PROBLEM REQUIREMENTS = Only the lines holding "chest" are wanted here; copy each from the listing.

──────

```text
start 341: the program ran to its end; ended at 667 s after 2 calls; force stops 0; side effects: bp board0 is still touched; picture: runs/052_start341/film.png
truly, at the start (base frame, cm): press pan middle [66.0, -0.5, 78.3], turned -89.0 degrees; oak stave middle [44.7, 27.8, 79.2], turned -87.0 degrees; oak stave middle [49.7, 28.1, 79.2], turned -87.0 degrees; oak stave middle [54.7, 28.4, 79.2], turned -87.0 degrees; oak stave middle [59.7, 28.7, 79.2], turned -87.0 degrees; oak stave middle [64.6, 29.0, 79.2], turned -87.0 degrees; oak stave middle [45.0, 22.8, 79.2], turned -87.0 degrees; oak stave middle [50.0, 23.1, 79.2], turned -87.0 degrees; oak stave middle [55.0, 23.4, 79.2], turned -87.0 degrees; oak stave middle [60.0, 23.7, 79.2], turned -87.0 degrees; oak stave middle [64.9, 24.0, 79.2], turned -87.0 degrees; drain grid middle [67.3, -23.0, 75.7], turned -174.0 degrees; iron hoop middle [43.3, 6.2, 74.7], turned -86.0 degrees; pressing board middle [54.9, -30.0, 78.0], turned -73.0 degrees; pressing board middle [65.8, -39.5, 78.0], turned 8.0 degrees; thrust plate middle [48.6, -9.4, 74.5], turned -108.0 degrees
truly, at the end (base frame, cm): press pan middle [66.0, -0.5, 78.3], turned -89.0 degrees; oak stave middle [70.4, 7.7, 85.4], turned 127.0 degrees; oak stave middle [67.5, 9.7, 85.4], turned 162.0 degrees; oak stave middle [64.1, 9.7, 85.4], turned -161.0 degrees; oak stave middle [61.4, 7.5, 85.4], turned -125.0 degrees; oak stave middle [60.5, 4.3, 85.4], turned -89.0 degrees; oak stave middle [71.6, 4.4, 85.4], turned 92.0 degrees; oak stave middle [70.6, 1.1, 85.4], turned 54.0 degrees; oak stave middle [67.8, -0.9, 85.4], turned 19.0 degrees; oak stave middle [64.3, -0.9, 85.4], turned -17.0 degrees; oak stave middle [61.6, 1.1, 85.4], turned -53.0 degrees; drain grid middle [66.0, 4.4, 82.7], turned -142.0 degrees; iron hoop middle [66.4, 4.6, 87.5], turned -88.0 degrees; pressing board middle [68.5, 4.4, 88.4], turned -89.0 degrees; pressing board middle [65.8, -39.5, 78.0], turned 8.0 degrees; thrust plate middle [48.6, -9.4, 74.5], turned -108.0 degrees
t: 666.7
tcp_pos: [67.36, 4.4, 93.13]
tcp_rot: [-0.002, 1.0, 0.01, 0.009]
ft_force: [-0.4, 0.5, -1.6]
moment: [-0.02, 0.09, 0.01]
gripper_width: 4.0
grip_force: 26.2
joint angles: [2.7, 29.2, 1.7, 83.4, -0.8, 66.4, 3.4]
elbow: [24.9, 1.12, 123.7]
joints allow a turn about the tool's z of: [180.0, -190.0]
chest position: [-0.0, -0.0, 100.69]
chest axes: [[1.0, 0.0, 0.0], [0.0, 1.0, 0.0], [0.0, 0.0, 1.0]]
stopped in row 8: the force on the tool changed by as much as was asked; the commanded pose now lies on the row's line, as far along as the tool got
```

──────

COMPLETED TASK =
chest position: [-0.0, -0.0, 100.69]
chest axes: [[1.0, 0.0, 0.0], [0.0, 1.0, 0.0], [0.0, 0.0, 1.0]]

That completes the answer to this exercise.